Nikkei Asia:
Concerns are rising over Bangladesh’s lack of leverage in trade negotiations with the U.S., after U.S. President Donald Trump unveiled a higher-than-expected tariff for the country if no deal is struck before Aug. 1, with business leaders and analysts expecting the proposed 35 per cent levy to have a severe impact on the country’s vital garment industry.
Compounding worries is the 20 per Cent rate secured by Vietnam, a key regional trade rival in ready-made garment (RMG) exports, which it reached by swiftly offering concessions. Dhaka now faces criticism for reacting slowly to secure a deal.
“It will be devastating,” Katrina Ell, director and head of Asia-Pacific economics at Moody’s Analytics, told Nikkei Asia, noting that around 20 per cent of Bangladesh’s garment exports are shipped to the U.S., the country’s single biggest export market.
The RMG sector accounted for just under 8 per cent of Bangladesh’s gross domestic product in the year through June. It is estimated to employ roughly 4 million people.
Ell said Moody’s expects Bangladesh’s GDP growth to reach 4 per cent in 2025 and 5.4 per cent in 2026. But if Bangladesh’s exports to the U.S. face a 35 per cent tariff — down slightly from the 37 per cent announced in April, but still far higher than business had hoped — for a sustained period, this forecast will almost certainly not come to pass.
With little product diversification, smaller overall trade volume and fewer imports from the U.S., Bangladesh will enter talks with few cards to play. “[Dhaka’s] leverage is relatively limited given that Bangladeshi goods are relatively easily substituted by other competitors,” Ell said.
Fazlul Hoque, managing director at Plummy Fashions, a company with significant exports to the U.S., said that with the new tariff, Bangladeshi garment makers would find it “almost impossible” to remain competitive with Vietnam.

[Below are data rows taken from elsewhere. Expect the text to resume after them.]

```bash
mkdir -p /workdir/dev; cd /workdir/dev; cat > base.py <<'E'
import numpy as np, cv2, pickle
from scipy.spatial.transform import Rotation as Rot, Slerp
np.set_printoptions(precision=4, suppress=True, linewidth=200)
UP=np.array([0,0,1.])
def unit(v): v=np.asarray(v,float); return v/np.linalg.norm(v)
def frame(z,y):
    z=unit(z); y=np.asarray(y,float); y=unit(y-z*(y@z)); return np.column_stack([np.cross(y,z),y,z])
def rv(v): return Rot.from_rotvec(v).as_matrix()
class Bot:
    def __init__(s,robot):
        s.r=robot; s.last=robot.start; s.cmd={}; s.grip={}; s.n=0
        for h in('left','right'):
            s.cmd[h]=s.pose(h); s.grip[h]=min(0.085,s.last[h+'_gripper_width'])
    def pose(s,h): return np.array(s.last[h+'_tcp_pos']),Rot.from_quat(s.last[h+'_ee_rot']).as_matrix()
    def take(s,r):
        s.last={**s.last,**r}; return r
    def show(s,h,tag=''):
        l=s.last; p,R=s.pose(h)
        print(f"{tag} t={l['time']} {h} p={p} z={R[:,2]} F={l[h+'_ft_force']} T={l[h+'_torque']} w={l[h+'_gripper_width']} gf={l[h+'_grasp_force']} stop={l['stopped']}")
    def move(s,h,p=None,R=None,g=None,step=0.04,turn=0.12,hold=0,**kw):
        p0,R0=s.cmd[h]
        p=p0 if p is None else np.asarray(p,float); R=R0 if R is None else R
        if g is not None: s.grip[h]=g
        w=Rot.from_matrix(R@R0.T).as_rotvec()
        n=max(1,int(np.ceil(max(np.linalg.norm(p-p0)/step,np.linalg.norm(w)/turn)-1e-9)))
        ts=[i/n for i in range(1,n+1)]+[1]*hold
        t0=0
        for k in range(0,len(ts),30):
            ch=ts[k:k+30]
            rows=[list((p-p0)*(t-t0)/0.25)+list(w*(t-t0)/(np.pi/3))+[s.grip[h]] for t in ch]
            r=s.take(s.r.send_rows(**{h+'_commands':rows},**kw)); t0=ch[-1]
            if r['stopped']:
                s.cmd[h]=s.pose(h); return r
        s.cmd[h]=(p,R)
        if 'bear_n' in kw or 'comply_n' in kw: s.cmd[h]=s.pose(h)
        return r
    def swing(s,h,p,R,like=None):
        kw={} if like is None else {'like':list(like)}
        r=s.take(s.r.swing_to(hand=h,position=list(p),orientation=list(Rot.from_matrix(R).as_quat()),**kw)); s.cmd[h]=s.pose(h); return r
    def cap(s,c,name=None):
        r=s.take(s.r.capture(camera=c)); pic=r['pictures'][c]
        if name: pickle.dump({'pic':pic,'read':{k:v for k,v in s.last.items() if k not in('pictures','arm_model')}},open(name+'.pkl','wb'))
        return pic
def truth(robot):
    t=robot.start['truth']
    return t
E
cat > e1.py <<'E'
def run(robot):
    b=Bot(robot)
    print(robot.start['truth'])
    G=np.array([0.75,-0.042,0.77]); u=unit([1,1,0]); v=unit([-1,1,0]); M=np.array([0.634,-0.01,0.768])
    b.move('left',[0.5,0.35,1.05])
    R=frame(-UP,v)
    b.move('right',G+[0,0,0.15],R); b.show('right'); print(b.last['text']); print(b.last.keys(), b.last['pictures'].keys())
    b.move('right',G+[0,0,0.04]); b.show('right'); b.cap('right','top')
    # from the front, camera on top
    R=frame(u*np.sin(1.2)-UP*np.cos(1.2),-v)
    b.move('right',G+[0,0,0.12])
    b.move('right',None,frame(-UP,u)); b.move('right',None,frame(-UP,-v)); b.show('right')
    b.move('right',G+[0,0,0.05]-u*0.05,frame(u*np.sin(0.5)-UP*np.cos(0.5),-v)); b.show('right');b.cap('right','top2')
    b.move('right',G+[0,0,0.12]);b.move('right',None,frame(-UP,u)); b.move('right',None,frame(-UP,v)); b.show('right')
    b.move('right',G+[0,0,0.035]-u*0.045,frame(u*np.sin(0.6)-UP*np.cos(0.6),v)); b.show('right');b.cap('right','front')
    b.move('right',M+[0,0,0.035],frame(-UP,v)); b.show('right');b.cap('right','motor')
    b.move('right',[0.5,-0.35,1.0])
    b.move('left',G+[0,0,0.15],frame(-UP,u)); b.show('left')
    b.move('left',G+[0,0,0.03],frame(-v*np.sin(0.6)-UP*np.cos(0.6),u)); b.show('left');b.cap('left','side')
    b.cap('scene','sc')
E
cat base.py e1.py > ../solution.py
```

Bangladesh already faced an average 15 per cent duty before Trump’s initial tariff announcement in April, but it is not yet clear whether the existing duty will be added to the new 35 per cent tariff unveiled Monday. That would push the total tariff to 50 per cent.
“Unless there’s a product that only we specialize in and Vietnam cannot produce, or if we develop a particular product, we will have to wait and see if buyers have any spare orders after choosing China and Vietnam,” Hoque said.
Hoque also expressed other concerns for Bangladeshi businesses, as India and Pakistan’s tariff rates have yet to be disclosed. “If they also get favorable rates, our nightmare will worsen,” he said.
Bangladesh’s lack of diversification does not mean the impact of tariffs will not be widely felt. Fahmida Khatun, executive director of the Centre for Policy Dialogue, noted that related sectors such as insurance, transport and infrastructure will also suffer, as will workers.
Besides continuing discussions with U.S. authorities, Khatun stressed the need for product and market diversification to avoid similar shocks in the future. “We haven’t explored markets for other products. For example, we are good at pharmaceuticals, leather products, light engineering, shipbuilding, fish and fish-related products, but we haven’t tapped into these markets,” she said.
But there is some hope in negotiations. Ell noted that U.S. consumers are sensitive to inflation spikes, and higher clothing prices will impact them quickly.